The latest BMW 6-Series was developed in tandem with the luxury 7-Series sedan and is based on the same platform.
If you want to really get into the family tree, it's also related to the Rolls-Royce Ghost. Considering our test car is the range-topping 650i, with a quarter-of-million-dollar price tag, this should be a good thing: a luxury open-top four-seater with limousine genes.
Mostly, it is. The 650i is fast, beautifully smooth and comprehensively equipped. But our evaluation car is also evidence that you can go too far.
The 7-Series boasts Integral Active Steering - essentially a rear-wheel-steer system that makes the big sedan easier to turn in tight spaces (because the rear wheels go in the opposite direction to the front) and more agile in fast corners (where they turn the same way). It's welcome technology that improves ease-of-use on such a large car.
Integral Active Steer is also available on the 6-Series (and sister 5-Series) as a $4850 option.
It was fitted to our test car and, having also driven a 650i without, I'd have to say it's one box I wouldn't tick.
While the 650i is not a small car, it's not large enough to require this type of assistance in city driving. Out on the open road, the 650i's strength is effortless performance and smooth, flowing chassis character.
Having such abrupt chassis response in a car like this is actually a bit distracting. Especially when you've got Electronic Damper Control and something called Adaptive Drive to try and use/understand (I don't, really).

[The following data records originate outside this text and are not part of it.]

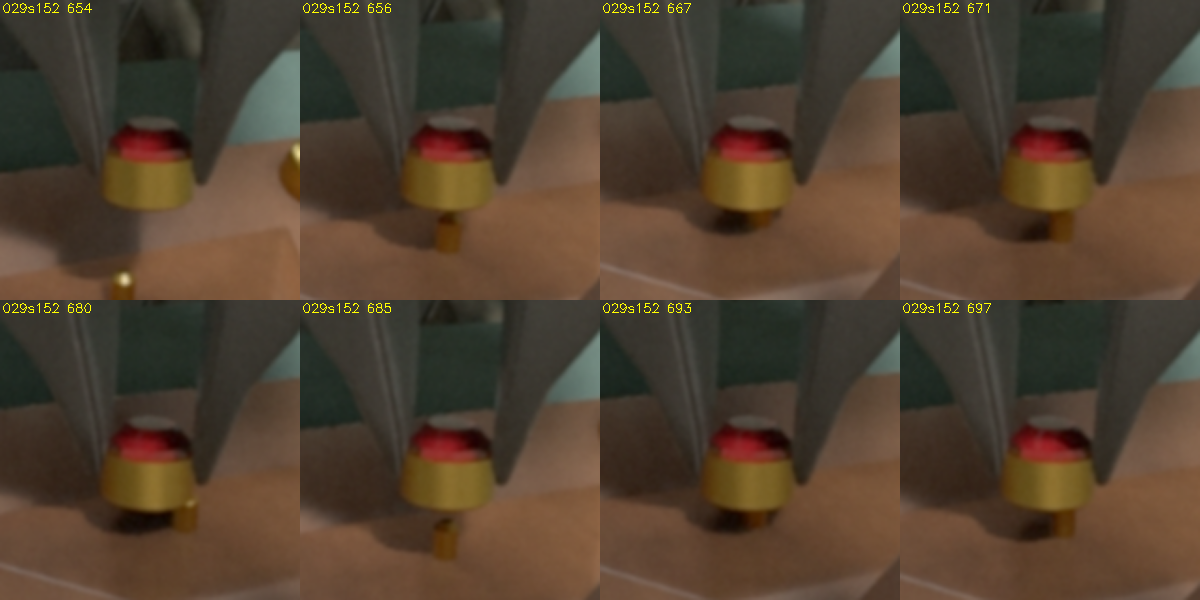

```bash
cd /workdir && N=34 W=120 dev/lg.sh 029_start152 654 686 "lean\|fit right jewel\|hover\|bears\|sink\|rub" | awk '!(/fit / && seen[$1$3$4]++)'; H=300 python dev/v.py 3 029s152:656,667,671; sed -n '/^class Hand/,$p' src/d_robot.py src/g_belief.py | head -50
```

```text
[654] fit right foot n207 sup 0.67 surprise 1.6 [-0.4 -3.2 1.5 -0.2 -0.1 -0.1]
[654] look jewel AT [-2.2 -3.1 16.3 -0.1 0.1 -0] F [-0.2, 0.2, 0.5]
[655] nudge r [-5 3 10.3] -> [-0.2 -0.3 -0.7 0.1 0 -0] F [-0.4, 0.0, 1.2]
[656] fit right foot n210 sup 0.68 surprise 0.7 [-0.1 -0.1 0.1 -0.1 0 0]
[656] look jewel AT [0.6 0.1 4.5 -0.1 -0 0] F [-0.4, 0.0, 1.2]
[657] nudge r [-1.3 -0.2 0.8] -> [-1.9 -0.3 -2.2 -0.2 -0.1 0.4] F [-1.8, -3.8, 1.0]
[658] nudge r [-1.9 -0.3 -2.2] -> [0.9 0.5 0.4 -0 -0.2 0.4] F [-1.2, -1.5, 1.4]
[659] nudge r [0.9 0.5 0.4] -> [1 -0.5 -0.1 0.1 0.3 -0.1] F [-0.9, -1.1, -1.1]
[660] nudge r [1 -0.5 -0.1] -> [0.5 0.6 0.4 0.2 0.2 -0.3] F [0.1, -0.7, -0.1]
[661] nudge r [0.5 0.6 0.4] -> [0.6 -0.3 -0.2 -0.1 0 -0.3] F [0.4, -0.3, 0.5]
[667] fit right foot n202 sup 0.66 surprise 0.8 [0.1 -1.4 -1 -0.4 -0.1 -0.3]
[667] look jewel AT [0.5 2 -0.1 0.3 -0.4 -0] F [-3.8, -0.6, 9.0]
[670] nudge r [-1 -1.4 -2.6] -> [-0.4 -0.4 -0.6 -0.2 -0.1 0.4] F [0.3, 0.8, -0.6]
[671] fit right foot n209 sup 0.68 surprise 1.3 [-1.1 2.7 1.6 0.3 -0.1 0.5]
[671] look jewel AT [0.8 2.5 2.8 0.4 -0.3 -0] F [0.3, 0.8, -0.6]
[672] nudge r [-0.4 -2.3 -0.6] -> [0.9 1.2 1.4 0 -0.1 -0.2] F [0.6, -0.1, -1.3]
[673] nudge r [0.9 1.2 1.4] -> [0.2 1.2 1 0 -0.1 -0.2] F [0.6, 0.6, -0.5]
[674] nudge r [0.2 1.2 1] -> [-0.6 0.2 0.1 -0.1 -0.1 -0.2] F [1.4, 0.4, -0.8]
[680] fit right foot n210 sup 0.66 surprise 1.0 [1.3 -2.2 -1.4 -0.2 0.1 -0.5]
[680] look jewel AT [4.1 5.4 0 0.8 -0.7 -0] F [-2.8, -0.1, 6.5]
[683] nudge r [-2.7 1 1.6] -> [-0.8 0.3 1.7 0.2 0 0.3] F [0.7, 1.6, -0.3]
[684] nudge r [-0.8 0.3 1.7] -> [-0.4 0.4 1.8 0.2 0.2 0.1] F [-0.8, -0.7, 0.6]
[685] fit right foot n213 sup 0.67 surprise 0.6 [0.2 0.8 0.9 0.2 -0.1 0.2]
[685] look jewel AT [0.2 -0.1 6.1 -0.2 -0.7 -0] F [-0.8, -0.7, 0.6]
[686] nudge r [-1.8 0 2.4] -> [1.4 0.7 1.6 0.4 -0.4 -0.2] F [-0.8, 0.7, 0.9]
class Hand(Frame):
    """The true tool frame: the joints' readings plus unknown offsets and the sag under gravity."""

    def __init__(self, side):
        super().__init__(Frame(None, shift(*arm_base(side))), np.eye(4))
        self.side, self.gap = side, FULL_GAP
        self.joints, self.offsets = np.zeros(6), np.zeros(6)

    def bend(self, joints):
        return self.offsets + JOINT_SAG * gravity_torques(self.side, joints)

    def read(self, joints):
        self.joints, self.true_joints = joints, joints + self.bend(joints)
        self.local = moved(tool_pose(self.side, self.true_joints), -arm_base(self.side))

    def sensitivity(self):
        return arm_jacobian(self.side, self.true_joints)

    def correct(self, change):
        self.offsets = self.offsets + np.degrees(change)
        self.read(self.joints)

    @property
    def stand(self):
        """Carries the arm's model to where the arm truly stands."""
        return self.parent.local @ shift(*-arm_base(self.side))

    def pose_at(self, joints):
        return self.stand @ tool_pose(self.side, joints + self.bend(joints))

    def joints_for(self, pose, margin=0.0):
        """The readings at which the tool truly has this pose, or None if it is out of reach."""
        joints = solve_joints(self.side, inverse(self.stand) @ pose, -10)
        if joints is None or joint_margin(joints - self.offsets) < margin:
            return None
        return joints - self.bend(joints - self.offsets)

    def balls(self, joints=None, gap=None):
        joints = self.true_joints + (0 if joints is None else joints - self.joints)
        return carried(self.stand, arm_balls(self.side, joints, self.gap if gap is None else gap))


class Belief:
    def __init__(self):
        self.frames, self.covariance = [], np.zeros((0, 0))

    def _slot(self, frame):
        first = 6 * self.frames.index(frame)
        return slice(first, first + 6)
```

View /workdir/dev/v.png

So no, the 650i does not play at being a sports car all that well. It's not supposed to. But it is staggeringly quick, with an incredible 300kW/600Nm from its 4.4-litre twin turbo V8 and 0-100km/h in 5sec neat.
So it's not far off an M3 in a straight line, for example - except that you're rolling along with an eight-speed automatic gearbox and the whole experience feels totally unflustered.
It'll even do 10.7 litres per 100km ... although not on my watch.
It's a bit odd evaluating the 6-Series as a convertible first, but that's the way BMW has launched the car globally - mainly because the ragtop version was more popular in the previous model.
It's impossible to say if or how the car is compromised compared with the forthcoming coupe version, but on the basis of this experience nothing springs to mind. It's good looking, solid and beautifully made. As with the previous model, the interior is completely different to the donor 5-Series and really quite swish - especially when the dashboard is trimmed in $3600 worth of leather with "extended features" (not sure what those are).
The top is old-school fabric (most luxury convertibles are) and the rear seats are pretty tight - the coupe is likely to be a bit more roomy, but hardly spacious.
Convenience features include ... everything, really. You get a head-up display, internet connectivity through your cellphone, surround-view parking assistance and navigation on a huge 27.5cm screen.
You can't get away from the fact that a two-tonne luxury convertible appeals to a certain demographic - one for whom gold is a natural colour choice. These people will love the 650i's quality and presence, even if they won't necessarily use the car's considerable performance potential and high-tech chassis.
That's okay - none of it has been wasted because it's really filled me with a sense of anticipation for the lighter, even more rigid coupe version.
The bottom line:
Fast, smooth, not nearly as funny looking as the old model - the new 6-Series convertible gets the luxury fundamentals right. Just don't be tempted by too many of the high-tech options.